Italian Military Magazine Says the West Has Lost the COVID War
Dec. 30, 2020 (EIRNS)—The West has not recognized that this fight against COVID is a war, and it has lost the war, argues Difesa Online Italian military magazine (“La Terza Ondata È Già In Atto: Dobbiamo Uscire Da Una Logica Emergenziale E Ragionare Da Militari”). After having documented that in all Western countries, the third wave of the pandemic is on and is bigger than the preceding two waves, the geopolitics desk editor David Rossi wrote:
“That is because we hid behind the Maginot Line of a fixed defense, instead of multiplying and rapidly moving troops.... In no country, maybe except in Communist China, have governments dealt with this emergency in the logic of a ‘real war.’ On the other hand, the truth is that no country is prepared today for a long war, over several theaters and with many losses, but only for lightning conflicts in one country at a time, or at most for operations of peace enforcing in two countries of the same region.

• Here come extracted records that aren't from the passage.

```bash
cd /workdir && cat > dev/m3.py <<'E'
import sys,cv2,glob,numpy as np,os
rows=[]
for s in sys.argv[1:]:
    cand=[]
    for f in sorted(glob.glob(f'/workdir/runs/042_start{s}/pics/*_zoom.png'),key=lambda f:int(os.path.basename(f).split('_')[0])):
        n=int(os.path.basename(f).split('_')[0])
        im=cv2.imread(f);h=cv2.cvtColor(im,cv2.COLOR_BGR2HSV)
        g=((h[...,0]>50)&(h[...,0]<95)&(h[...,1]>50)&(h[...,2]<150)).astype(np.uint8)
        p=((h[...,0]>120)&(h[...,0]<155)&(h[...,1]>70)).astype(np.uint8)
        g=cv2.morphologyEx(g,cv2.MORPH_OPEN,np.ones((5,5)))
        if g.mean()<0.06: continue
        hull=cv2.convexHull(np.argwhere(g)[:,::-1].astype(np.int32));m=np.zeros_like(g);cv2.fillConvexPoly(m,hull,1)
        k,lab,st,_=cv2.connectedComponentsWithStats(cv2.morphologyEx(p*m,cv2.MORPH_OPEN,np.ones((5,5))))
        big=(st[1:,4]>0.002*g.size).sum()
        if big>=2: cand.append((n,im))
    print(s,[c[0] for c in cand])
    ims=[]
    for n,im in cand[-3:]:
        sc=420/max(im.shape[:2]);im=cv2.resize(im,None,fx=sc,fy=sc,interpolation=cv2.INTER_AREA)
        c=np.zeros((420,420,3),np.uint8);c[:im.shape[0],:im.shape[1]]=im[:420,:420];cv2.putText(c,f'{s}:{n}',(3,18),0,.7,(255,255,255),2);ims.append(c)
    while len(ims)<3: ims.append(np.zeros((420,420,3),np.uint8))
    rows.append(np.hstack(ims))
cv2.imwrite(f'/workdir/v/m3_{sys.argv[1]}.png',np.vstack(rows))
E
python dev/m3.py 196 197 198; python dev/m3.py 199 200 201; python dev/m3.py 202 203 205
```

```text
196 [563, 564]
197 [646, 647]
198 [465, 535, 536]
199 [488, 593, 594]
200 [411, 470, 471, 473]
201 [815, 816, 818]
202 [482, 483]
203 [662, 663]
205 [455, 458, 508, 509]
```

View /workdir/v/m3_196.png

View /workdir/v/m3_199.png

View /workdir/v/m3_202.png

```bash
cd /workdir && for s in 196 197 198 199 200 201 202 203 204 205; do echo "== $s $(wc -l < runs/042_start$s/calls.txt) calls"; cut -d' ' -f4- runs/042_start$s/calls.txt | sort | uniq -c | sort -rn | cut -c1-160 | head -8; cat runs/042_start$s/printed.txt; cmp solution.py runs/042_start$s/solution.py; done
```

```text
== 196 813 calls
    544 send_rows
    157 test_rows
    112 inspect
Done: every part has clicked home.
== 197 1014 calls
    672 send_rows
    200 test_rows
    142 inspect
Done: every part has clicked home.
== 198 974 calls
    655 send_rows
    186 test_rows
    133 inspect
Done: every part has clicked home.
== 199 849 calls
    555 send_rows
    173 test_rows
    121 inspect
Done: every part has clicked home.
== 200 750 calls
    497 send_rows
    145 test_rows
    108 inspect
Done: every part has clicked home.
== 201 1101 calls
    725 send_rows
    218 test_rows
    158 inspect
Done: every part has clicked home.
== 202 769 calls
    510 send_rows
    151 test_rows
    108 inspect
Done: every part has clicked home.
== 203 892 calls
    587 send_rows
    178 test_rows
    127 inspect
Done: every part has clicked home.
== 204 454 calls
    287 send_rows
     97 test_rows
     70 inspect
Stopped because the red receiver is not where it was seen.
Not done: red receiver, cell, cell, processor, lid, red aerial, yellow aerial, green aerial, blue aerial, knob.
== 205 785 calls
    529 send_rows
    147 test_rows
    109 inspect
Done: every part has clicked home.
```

“Thus neither military nor even civilian medicine is able to even conceive the idea of moving, in a few weeks, from ordinary care for uniformed personnel in peacetime, to caring with extraordinary means and modalities for tens of thousands of infected, maimed or wounded reserves in wartime—a real war, as in World War II, Vietnam in the ’60s and ’70s, or Afghanistan in the ’80s. And yet, this is the logic we must accept in order to learn how to manage what is no longer an emergency but an historical cycle, which probably won’t be defeated even by vaccinations, since we don’t know how long protection lasts.... Therefore, we need to develop the ability to multiply beds and staff very quickly, to cope with the need to hospitalize 10-20% of detected cases, that is probably 1-2% of actual cases. In other words, we must act as if we had 2-3 million reserves engaged in fighting on a very large front and with a large number of wounded to be treated every day.
“Did you ever ask yourself how they managed, until a few decades ago, to go from say a half-million uniformed men in peacetime to rotating 5 million reserves on a couple of fronts in a fighting war?
“They did it because military health was a bit like a bagpipe, which stayed limp when it was necessary to manage the ordinary administration (appendicitis, injuries, etc.), but that when you began to fight seriously you could swell beyond expectation. To do this, you need money, human and material means, but above all the honesty to get out of an insane emergency logic and to admit to the public that this scenario will not change for years.”